Furthermore they agreed six basic principles for the
transfer, principal among which were:
All 13 nations should be entitled
to participate fully and with the same rights
and responsibilities, in any European armaments
cooperation forum.
There should be a single European
armaments cooperation forum.
Armaments cooperation in Europe
should be managed by the National Armaments Directors
of all the 13 nations, who will be accountable
to the Ministers of Defence of those governments.
The existing links with NATO and
EDIG should be maintained.
At the meeting of the WEU Council of
Ministers in Rome in May 1993, the Defence Ministers
of the IEPG reaffirmed the six key principles on which
armaments cooperation should be based, and in particular
that all decisions on these matters within the WEU framework
should be taken by the 13 nations.
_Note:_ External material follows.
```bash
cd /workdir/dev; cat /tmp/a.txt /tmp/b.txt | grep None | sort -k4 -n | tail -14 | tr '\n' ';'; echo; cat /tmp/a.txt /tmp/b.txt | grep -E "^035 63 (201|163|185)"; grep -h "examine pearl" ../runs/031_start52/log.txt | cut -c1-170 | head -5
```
They agreed on a
number of organizational aspects of the transfer which
were subsequently adopted formally by the Council. Since
that meeting, the WEU armaments cooperation forum has
been known as the Western European Armaments Group (WEAG).
At their meeting in Marseille in November
2000, WEAG Defence Ministers agreed to the accession
to WEAG full membership of six new nations: Austria,
the Czech Republic, Finland, Hungary, Poland and Sweden.
WEAG now numbers 19 full members each enjoying the same
rights and responsibilities.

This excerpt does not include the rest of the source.